The circular rotation velocity is calculated by

$$V _{h}(R) = \sqrt{{ GM_{\mathrm{h} } (R) \over R} },$$

(19.57)

where M _h is the enclosed mass within h as calculated by ( 19.54).

At small radius with R ≪ h, the NFW density profile behaves as ρ _NFW ∝ 1 ∕ R, yielding an infinitely increasing density toward the center, and the enclosed mass behaves as M(R) ∝ R ². On the other hand, the Burkert profile tends to constant density \(\rho _{\mathrm{Bur}}^{0}\), yielding steeply increasing enclosed mass as M(R) ∝ R ³, similarly to the isothermal profile. At large radius with R ≫ h, both the NFW and Burkert profiles have densities ρ _NFW, Bur ∝ R ^{− 3}, and they yield milder logarithmic increase of mass as M(R) ∝ ln R (Fig.  19-21 ).

The scale radius of a dark halo model is usually supposed to be between 3.5 and 10 kpc. Here, a value of h = 10 kpc is adopted commonly for the three models. Figure  19-20 shows density distributions for the three different models of the dark halo as well those for the disk and bulge. Corresponding rotation curves are then compared with the observations. Figure  19-20 also shows the masses enclosed within a sphere of radius R. In these figures, the total masses of the disk and halo are taken to be the same at R = 15 kpc, so that the rotation velocity is nearly flat at R = 10–20 kpc and fit the observations. Figure  19-21 calculates the enclosed masses up to radius of 1 Mpc for the three models. This figure demonstrates that the isothermal model predicts rapidly increasing mass merging with the neighboring galaxies’ halos, whereas the NFW and Burkert models predict a rather isolated system with mild (logarithmic) increase of enclosed mass for the Milky Way.

Fig. 19-20

(Top) Schematic volume density profiles for dark halo models – isothermal, Burkert, and NKF models (full lines from top to bottom at R = 30 kpc) – compared with the disk and bulge (dashed lines). (Middle) Rotation curves. (Bottom) Rotation curves compared with observations

Fig. 19-21

Enclosed masses of dark halos up to 1 Mpc (isothermal, Burkert, and NFW from top to bottom at 1 Mpc), compared with the disk mass (dashed line) that approximately manifests the galactic luminous mass

Dark Halo Contribution in the Inner Galaxy

In the inner Galaxy at R < ∼ 10 kpc, the rotation velocity is predominantly determined by the bulge and disk contributions.
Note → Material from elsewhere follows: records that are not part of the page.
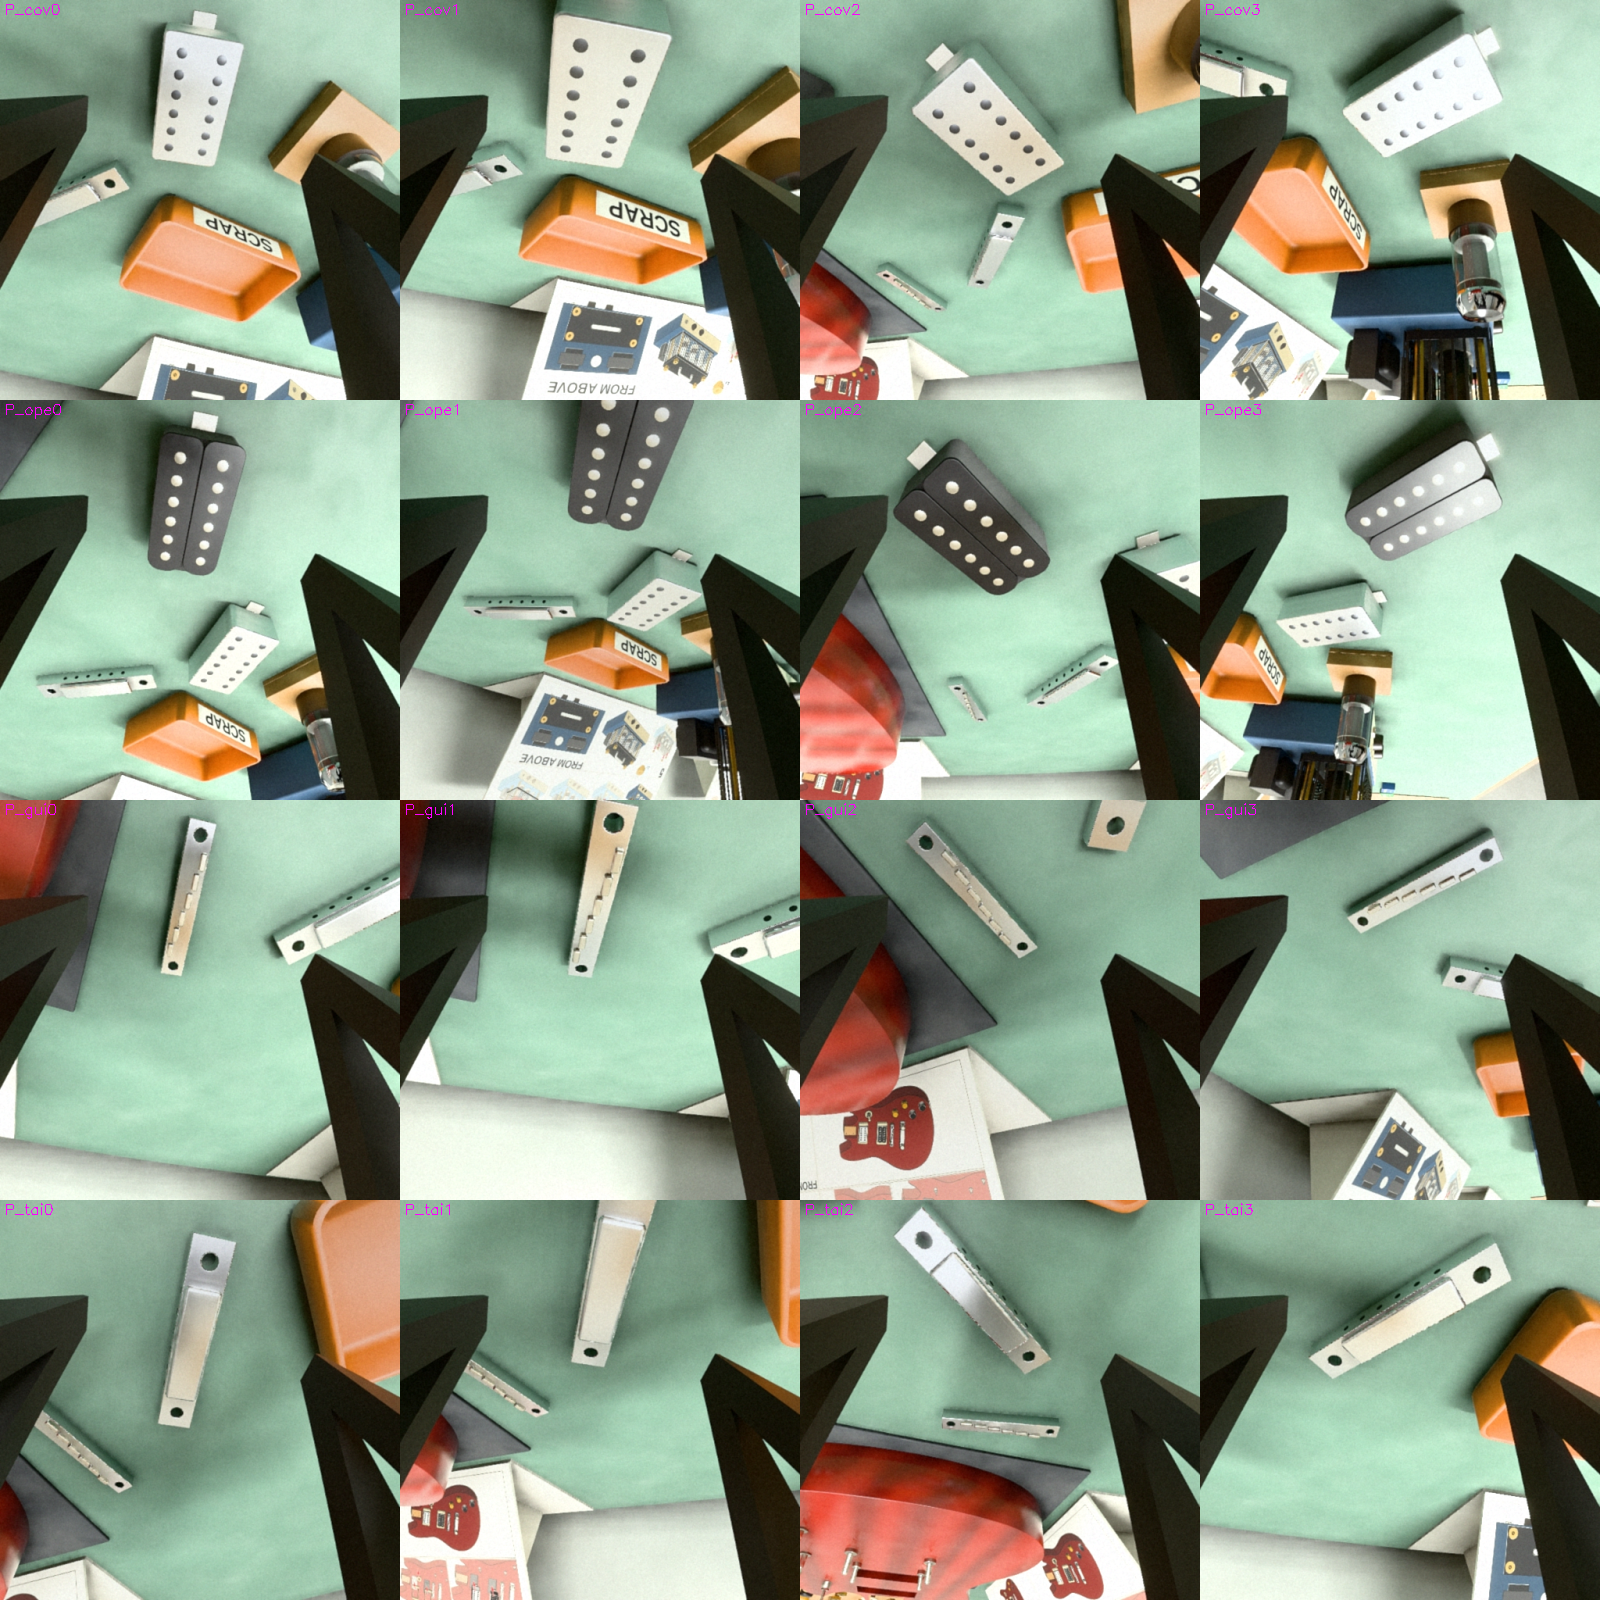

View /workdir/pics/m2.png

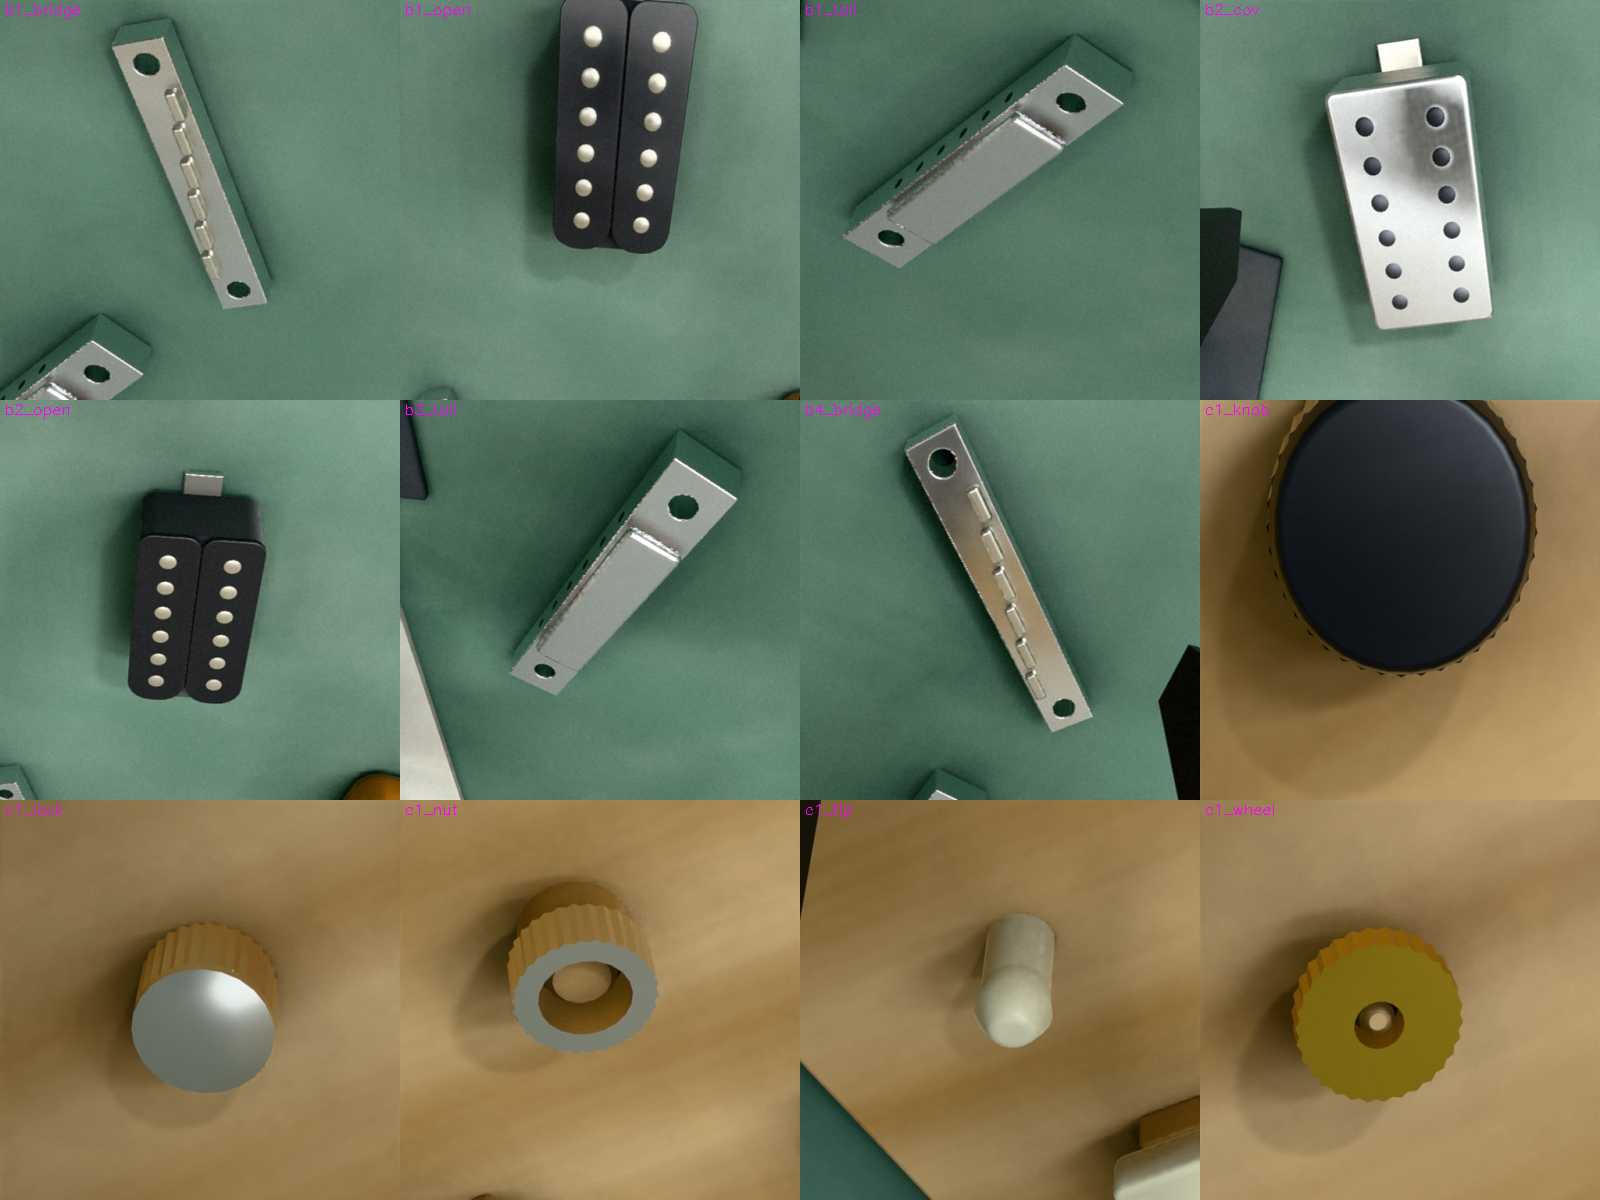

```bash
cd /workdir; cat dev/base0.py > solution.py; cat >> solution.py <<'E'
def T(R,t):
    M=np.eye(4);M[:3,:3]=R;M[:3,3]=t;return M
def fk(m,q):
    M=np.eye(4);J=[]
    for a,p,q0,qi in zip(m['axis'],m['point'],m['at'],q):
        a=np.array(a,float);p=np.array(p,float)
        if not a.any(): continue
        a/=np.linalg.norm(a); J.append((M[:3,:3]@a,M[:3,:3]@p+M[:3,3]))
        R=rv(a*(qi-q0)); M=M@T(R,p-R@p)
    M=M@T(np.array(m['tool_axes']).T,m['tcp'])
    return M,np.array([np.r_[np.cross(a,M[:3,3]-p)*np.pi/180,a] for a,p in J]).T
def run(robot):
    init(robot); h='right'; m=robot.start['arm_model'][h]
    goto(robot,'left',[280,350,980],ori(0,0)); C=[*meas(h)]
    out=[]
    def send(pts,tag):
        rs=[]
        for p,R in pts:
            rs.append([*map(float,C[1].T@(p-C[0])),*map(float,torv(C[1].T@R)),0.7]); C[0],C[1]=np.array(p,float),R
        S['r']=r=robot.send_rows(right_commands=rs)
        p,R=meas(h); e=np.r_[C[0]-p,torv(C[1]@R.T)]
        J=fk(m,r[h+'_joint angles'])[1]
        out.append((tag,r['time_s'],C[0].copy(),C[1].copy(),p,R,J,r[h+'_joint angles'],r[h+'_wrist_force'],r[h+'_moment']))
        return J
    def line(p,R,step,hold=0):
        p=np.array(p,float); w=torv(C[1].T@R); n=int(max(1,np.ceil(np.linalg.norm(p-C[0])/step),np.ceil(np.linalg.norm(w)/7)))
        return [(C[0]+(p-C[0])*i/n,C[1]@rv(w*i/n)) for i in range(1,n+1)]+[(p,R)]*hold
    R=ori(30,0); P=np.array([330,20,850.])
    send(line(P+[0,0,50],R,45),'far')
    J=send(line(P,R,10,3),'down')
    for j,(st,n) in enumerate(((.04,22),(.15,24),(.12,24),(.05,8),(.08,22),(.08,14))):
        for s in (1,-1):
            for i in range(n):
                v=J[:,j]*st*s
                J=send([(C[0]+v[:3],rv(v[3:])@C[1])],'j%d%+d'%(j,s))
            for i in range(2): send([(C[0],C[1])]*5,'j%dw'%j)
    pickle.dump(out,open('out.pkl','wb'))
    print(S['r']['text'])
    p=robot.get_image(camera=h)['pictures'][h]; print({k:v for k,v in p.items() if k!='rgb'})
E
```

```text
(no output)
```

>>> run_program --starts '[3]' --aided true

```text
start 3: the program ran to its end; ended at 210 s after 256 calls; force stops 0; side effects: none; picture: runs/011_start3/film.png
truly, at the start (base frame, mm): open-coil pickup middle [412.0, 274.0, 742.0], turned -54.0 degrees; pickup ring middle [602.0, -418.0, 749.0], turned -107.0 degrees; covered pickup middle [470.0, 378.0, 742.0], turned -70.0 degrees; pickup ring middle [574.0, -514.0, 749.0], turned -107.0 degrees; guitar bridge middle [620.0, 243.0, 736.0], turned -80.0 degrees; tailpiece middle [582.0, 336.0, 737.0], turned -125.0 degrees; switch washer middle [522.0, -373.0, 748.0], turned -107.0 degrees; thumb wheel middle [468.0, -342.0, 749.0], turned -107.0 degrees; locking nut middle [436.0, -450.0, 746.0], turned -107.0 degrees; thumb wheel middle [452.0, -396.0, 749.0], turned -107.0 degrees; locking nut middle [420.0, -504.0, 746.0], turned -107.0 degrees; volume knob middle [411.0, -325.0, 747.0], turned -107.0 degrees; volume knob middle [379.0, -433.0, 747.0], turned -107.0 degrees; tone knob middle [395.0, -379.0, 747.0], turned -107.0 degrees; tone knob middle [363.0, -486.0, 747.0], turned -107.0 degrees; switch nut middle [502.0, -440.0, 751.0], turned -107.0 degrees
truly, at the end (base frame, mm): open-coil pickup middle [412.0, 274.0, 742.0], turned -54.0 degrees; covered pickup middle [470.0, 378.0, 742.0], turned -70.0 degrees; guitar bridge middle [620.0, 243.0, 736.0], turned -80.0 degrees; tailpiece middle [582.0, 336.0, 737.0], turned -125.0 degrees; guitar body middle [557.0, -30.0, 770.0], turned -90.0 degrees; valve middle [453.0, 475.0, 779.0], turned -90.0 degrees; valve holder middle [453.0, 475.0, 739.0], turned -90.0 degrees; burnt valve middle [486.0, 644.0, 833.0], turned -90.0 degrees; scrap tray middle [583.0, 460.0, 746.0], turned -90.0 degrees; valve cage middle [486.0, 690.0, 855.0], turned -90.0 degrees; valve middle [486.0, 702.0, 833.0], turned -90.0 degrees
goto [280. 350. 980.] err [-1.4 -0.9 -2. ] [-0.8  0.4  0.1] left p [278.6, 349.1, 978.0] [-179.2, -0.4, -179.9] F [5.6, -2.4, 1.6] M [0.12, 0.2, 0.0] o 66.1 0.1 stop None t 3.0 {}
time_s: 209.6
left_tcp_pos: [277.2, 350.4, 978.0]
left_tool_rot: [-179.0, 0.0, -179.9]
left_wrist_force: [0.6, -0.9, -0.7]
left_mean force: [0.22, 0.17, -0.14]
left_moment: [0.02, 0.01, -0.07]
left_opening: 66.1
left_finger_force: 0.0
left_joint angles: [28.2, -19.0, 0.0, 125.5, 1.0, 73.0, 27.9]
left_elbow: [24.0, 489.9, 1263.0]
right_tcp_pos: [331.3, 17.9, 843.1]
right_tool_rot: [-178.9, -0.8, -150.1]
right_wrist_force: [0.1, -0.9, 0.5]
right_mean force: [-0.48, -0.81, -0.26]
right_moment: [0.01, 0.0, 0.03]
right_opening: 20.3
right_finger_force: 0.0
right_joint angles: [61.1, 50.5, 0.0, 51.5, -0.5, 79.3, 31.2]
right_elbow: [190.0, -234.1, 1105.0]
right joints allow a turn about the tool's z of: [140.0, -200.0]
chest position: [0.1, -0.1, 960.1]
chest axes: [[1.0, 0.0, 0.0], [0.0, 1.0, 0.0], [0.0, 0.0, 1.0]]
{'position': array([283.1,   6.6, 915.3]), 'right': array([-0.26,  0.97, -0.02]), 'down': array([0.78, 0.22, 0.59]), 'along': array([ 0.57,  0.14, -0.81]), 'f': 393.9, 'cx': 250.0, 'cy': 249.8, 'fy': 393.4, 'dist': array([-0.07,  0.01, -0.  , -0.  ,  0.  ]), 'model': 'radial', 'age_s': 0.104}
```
Among the three dark halo profiles, only the NFW model predicts a nuclear cusp in which the dark matter density increases toward the nucleus inversely proportional to the radius. However, the bulge density is kept sufficiently large compared to the dark halo density in the Galactic Center. The Burkert and isothermal halo models indicate a mild density plateau at the center, which is also much smaller than the disk and bulge densities.

Accordingly, in any models, the contribution from the dark halo to the rotation velocity is negligible in the inner Galaxy. Thus, it is hard to discriminate the dark halo models by comparing with the observations in the inner Galaxy, although the data are most accurately obtained there. The rotation velocity becomes sensitive to the dark halo models only beyond  ∼ 20 kpc.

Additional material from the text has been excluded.